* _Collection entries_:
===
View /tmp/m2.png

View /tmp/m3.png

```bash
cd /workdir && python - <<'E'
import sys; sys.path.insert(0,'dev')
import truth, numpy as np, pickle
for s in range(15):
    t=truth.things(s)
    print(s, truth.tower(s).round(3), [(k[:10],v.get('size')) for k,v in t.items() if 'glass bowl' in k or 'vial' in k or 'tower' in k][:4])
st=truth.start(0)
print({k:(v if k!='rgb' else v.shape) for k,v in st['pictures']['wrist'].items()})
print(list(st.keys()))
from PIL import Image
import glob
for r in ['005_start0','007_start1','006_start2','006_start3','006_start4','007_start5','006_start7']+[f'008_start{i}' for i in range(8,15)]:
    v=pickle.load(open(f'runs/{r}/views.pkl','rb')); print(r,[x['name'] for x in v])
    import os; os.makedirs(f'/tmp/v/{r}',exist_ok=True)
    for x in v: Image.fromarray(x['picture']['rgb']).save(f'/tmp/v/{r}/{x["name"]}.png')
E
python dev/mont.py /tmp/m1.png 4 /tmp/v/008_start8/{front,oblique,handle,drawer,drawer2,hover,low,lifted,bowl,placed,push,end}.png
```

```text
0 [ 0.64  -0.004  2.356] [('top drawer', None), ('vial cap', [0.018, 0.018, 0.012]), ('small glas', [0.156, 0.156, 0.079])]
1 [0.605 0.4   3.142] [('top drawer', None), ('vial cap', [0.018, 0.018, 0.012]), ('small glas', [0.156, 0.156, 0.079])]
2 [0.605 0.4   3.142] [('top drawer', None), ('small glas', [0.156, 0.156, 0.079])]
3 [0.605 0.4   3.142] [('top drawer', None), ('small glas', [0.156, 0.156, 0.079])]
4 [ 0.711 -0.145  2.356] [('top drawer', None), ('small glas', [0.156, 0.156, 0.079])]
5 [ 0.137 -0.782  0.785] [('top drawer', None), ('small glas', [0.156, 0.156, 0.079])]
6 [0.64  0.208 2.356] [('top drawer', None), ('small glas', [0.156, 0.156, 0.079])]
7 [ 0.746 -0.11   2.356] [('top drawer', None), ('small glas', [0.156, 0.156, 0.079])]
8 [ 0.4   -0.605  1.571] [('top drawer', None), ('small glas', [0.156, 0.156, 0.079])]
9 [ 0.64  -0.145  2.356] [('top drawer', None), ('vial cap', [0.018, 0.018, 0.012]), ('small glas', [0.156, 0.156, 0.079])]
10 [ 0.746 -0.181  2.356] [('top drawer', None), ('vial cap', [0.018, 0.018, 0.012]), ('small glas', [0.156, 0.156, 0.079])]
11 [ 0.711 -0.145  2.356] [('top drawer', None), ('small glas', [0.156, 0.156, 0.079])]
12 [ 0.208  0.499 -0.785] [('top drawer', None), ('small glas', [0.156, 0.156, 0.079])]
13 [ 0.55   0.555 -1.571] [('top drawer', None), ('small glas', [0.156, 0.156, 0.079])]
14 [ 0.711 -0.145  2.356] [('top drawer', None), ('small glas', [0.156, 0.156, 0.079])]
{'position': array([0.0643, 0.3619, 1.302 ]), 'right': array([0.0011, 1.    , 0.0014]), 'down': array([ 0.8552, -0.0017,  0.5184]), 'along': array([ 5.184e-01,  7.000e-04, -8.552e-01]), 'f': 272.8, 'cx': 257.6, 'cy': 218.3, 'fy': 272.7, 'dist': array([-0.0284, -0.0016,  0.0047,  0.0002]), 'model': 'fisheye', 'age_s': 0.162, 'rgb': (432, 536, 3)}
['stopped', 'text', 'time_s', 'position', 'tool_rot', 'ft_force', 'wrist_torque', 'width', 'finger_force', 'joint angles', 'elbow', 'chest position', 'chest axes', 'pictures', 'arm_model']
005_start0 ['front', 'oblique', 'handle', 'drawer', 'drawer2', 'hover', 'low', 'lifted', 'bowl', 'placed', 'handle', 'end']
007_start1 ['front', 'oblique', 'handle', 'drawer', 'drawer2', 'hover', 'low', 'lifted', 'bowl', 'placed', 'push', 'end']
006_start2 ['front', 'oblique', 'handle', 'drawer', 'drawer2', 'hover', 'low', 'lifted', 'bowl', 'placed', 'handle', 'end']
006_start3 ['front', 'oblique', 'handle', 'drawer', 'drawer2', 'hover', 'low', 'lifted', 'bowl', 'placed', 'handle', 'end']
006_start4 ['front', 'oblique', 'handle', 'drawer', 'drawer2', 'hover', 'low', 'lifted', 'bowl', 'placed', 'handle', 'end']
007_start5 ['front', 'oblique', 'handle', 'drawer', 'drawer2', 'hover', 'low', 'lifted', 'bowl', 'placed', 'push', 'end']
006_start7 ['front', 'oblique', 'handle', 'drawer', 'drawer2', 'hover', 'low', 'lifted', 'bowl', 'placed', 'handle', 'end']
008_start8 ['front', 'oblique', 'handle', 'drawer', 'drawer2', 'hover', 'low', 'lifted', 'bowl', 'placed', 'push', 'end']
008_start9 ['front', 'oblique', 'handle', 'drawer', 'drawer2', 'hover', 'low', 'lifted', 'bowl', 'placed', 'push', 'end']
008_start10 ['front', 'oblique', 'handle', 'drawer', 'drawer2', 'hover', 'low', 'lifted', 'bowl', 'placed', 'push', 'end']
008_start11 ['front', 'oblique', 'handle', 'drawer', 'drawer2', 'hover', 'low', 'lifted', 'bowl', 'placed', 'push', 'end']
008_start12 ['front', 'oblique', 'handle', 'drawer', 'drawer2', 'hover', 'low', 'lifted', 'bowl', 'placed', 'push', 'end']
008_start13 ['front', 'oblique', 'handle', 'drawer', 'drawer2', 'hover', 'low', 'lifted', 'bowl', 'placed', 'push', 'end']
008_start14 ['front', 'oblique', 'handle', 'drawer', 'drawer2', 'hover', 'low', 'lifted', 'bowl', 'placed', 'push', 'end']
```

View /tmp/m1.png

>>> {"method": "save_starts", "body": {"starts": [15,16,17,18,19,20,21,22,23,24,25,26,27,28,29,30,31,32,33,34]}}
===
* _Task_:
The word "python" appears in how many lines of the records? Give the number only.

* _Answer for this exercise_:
2